Part I summarizes the economic “flattening the curve” principle that motivates takings claims for compensation. Part II sets out the prevailing three-factor Penn Central standard for how courts evaluate claims that a health, safety, or welfare measure “goes too far,” and requires compensation as a taking, examining the character of the government action, the impact of the action on the owner, and the extent of the owner’s property rights.[5] Deep criticism of Penn Central is beyond the scope of this article, and I will not here do more than accept it as the “default”[6] takings test. But I do argue that the government’s motivation and reason for its actions—generally reviewed under the “rational basis” standard—should not be a major question in takings claims. Rather, as this article argues in Part III, the government’s emergency justifications should be considered as part of a necessity defense, and not subject to the low bar of rational basis, but a more fact and evidence driven standard of “actual necessity.” Part IV attempts to apply these standards and examines the various ways that emergency actions can take property for public use: commandeerings, occupations of property, and restrictions on use. I do not conclude that the approach will result in more (or less) successful claims for compensation, merely a more straightforward method of evaluating emergency takings claims than the current disjointed analytical methods.

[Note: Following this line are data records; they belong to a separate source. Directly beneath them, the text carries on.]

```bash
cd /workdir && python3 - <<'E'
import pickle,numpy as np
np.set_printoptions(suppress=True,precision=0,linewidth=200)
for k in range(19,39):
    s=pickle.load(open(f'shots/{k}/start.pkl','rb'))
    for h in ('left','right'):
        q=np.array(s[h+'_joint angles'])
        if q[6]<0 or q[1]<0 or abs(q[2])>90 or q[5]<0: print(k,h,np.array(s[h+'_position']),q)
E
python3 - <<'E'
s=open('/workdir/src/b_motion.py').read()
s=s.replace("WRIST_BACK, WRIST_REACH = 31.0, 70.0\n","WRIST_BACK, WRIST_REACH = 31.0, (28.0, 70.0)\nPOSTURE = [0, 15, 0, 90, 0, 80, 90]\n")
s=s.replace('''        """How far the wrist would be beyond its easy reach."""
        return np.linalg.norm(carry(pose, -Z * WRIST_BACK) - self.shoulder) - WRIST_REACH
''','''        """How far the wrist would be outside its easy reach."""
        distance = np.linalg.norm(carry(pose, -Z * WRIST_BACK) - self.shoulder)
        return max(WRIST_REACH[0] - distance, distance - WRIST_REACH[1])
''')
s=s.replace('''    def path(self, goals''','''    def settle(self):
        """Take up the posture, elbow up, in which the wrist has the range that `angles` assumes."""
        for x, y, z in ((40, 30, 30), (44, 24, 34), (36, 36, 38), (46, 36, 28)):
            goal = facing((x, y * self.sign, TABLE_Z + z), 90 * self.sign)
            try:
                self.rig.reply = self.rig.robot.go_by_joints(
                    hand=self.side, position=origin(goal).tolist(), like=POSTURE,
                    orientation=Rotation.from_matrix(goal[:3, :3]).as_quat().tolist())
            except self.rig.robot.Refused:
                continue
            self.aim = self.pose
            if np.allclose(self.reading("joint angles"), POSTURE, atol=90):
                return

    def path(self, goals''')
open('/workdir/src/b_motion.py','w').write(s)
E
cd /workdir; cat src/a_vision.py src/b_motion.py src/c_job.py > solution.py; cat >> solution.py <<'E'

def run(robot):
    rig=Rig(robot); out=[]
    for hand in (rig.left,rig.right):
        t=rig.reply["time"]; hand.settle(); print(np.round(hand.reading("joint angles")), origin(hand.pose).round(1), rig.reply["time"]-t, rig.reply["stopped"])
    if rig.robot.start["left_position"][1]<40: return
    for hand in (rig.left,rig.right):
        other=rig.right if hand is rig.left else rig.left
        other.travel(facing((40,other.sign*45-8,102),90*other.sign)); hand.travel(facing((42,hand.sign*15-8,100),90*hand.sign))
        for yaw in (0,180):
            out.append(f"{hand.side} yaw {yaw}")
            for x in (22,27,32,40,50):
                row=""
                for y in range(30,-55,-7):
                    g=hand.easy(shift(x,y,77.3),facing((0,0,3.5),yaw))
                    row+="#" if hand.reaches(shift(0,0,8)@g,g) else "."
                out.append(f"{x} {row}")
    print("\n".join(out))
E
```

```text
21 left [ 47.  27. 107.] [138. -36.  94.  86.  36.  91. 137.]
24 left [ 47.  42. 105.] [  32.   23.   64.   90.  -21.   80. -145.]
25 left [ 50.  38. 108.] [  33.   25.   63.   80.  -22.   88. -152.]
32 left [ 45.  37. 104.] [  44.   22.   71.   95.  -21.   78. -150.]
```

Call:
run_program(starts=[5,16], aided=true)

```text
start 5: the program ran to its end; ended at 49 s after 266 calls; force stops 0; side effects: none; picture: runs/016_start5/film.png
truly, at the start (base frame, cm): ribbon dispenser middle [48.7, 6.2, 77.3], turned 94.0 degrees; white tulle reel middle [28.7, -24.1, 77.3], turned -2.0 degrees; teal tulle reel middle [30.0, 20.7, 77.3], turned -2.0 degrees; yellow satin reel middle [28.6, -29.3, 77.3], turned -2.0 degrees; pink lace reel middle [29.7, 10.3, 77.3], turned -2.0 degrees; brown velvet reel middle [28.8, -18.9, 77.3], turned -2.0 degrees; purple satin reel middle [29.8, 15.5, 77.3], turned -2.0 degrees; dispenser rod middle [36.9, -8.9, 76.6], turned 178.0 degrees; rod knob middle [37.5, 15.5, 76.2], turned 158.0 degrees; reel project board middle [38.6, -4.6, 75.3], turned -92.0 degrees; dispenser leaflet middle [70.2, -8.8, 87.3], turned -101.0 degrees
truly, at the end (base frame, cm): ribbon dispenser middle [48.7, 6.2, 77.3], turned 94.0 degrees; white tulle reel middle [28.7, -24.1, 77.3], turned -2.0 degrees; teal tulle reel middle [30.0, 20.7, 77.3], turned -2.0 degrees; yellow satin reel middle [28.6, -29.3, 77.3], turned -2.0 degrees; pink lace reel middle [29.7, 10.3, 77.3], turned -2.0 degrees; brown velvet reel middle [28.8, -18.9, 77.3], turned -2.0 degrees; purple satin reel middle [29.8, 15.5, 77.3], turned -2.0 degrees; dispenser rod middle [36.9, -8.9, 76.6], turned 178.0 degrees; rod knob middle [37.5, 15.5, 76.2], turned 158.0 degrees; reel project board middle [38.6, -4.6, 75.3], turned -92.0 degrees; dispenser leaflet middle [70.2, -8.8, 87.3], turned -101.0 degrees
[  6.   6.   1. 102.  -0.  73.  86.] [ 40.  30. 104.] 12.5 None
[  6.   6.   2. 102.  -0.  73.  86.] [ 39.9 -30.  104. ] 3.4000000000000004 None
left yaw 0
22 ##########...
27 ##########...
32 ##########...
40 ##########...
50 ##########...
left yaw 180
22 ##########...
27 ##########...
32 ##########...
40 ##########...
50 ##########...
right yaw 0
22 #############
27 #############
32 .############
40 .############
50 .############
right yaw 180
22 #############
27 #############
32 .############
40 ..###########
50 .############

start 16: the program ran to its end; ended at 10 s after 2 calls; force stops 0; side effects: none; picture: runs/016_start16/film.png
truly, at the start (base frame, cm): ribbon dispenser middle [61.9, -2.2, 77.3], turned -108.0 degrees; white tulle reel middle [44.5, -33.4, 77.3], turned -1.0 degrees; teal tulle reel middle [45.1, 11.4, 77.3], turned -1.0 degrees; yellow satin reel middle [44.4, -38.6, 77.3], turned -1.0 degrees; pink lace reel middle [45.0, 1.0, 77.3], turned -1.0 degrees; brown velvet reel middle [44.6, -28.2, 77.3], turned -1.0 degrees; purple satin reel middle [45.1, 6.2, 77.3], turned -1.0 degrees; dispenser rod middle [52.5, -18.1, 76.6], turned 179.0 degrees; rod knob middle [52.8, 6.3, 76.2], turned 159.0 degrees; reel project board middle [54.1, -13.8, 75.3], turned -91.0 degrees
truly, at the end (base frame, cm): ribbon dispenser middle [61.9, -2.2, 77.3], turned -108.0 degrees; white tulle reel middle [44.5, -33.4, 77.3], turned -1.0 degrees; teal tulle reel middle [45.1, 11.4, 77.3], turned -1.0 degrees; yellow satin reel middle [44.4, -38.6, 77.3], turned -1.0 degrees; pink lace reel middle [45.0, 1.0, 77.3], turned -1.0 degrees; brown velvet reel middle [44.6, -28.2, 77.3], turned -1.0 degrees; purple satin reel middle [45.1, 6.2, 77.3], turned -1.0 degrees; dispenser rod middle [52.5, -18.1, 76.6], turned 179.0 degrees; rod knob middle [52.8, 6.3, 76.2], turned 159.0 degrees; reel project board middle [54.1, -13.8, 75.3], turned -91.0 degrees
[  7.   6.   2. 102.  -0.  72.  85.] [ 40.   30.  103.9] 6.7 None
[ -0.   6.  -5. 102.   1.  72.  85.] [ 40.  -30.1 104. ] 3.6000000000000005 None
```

In sum, this article argues there is no blanket immunity from compensation simply because the government claims to be acting in response to an emergency, even though its reasons and actions may satisfy the rational basis test. Instead, claims that the taking is not compensable because of the exigency of an emergency should only win the day if the government successfully shows that the measure was actually needed to avoid imminent danger posed by the property owner’s use, and that the measure was narrowly tailored to further that end.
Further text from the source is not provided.